Em Conjuntura Internacional, Destaques

O Nordeste Asiático – região onde interagem China, Rússia, Japão e as duas Coreias – é uma das poucas áreas do globo em que perduram conflitos vindos da Guerra Fria. A partição da Península coreana, a problemática do Mar do Norte da China e a questão de Taiwan são exemplos contundentes do fato, todos os quais sofreram o impacto da eleição de Donald Trump para Presidente dos EUA. Antes de ser empossado, Trump havia alarmado o Governo chinês ao sugerir a possibilidade de abandonar a política de “uma só China”, adotada por Washington desde 1979, e poucos dias após a posse pareceu ir fazer isso, ao aceitar um telefonema de congratulações da Presidente de Taiwan. No dia 9 de fevereiro, foi o Presidente chinês, Xi Jinping, que telefonou a Trump, manifestando as preocupações chinesas e pedindo-lhe que não levasse adiante a aproximação com o Governo de Taipei.

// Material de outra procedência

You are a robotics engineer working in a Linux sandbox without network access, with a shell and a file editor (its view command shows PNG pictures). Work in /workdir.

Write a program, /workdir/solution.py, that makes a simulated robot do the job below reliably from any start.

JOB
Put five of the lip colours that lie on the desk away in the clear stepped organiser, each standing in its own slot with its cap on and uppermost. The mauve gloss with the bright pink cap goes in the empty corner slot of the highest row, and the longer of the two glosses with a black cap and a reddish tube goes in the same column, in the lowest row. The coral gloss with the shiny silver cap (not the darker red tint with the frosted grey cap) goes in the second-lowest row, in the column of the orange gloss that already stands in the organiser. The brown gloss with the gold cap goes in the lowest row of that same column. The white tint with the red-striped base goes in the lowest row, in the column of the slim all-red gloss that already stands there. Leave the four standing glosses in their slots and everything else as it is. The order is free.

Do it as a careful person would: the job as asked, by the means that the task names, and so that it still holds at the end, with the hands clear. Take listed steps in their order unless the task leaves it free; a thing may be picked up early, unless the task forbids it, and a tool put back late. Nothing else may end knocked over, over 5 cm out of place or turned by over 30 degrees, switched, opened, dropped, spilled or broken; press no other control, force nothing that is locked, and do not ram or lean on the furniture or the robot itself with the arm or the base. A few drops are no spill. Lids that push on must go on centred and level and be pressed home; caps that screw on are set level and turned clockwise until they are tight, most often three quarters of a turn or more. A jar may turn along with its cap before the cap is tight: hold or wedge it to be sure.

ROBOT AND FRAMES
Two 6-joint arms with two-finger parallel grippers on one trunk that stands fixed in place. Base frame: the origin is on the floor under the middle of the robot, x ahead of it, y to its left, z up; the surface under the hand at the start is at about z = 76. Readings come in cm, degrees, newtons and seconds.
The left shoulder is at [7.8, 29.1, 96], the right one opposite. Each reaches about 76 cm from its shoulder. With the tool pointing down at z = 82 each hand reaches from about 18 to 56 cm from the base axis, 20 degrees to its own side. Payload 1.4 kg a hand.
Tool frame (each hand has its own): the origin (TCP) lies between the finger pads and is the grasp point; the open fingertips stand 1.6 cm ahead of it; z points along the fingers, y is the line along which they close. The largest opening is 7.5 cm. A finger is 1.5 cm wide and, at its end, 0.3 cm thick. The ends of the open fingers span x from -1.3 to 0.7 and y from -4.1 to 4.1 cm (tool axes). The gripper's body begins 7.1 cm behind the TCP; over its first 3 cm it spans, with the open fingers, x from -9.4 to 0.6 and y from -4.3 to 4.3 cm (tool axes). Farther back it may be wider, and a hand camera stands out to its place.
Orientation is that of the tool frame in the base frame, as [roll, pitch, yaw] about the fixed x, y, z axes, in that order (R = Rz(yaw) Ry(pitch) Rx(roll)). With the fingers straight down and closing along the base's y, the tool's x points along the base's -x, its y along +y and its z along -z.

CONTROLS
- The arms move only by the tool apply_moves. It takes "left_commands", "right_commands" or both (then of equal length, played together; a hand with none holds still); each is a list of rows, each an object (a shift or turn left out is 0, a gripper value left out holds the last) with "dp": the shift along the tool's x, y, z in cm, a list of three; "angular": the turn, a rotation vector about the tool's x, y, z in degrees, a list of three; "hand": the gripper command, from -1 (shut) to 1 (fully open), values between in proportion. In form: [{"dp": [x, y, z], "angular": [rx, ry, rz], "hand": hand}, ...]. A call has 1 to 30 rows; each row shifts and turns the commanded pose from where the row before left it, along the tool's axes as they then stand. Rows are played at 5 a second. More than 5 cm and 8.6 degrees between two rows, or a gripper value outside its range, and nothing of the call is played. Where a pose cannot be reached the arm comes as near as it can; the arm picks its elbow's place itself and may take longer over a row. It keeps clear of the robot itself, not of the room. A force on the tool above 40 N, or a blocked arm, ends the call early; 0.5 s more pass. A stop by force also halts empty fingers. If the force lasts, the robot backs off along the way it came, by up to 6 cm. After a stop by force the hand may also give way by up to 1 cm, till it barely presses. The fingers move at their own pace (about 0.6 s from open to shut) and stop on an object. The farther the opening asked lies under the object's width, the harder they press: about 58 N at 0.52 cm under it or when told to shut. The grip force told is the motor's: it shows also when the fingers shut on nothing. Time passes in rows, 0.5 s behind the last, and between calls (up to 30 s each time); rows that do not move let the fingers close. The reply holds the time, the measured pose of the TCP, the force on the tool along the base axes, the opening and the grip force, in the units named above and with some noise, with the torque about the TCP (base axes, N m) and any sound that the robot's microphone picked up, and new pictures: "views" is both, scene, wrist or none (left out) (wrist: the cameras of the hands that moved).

Trump concordou formalmente com o pedido de Xi, e no que foi visto como gesto de agradecimento, a China anunciou  dias depois a suspensão de suas importações de carvão da Coreia do Norte. Pequim vinha mantendo essas compras, apesar das sanções contra elas passadas em março de 2016 pelo Conselho de Segurança das Nações Unidas (CSNU), como parte de sua política de sustentação do regime norte-coreano; 90% de todas as vendas externas de Pionguiangue vinham sendo absorvidas pela China e o carvão representava 42% desse total. A suspensão da compra do carvão representou também o descontentamento de Pequim com a insistência dos norte-coreanos no lançamento de mísseis com ogiva nuclea

A suspensão das importações de carvão foi feita depois de um encontro, na Alemanha, entre o novo Secretário de Estado americano, Rex Tillerson, e o Ministro do Exterior chinês, Wang Yi.. O representante de Trump insistiu que a China tem controle total sobre o regime de Pionguiangue e deveria resolver sozinha o problema do programa nuclear norte-coreano. Wang defendeu a reabertura das negociações das seis partes interessadas na liquidação do programa em questão. É importante, frisou Wang, que EUA e Coreia do Norte cheguem a uma “decisão política”. Um entendimento entre os dois países, que leve à superação do armistício de 1953, é notoriamente o alvo dos esforços e das bravatas nucleares da dinastia Kim. Sem esse entendimento, Pionguiangue teme ser esmagada a qualquer momento pelos EUA. EUA e Coreia do Sul tergiversam, porém, e deixaram a China furiosa com a decisão de instalar no Sul da Península o sistema de defesa contra mísseis, conhecido como THAAD. Os americanos afirmam que o sistema é essencial para a neutralização dos mísseis norte-coreanos, mas Pequim vê o THAAD como voltado contra seus próprios mísseis, reduzindo a efetividade do sistema chinês de defesa

Paradoxalmente, depois da retórica contra a China, desenvolvida durante a campanha presidencial, as medidas concretas de Trump Presidente têm em geral resultado em ganhos para a China. Assim foi com a retirada por decreto dos EUA da PTP (Parceria TransPacífica). O Governo de Pequim pôde voltar-se para acordos de livre comércio, em novas composições com os vizinhos asiáticos e sem incluir os EUA. Além dos casos de pura volta atrás, como o telefonema de Trump a Xi Jinping, assegurando sua concordância com a política de “uma só China”. Mas em que pese este clima de conciliação, Trump assinou decreto para expandir as Forças Armadas, com ênfase na Marinha, e como lembra o correspondente do Valor em Washington, no dia da posse de Trump o site do Exército chinês comentou que a possibilidade de uma guerra sino-americana ficara mais real. Em Washington, o estrategista-chefe da Casa Branca acentuou: “Vamos à guerra no Mar do Sul da China em cinco ou de anos. É inevitável.” Os chineses reconhecem o perigo, mas não são tão pessimistas. Em entrevista à imprensa no encerramento (15.03.17) da sessão anual do Legislativo, o Primeiro Ministro Li Keqiang foi claro: “Nós não queremos ver uma guerra entre a China e os EUA. O fato de Trump haver aceitado a ‘política de uma só China’ criou a base para os dois países trabalharem juntos.” Li defendeu também a política cambial chinesa. Segundo comentário do Financial Times, o Primeiro  Ministro frisou: “Não iremos usar o câmbio para fomentar nossas exportações. Isso seria prejudicial aos esforços do governo no sentido de fortalecer a competitividade das empresas chinesas.”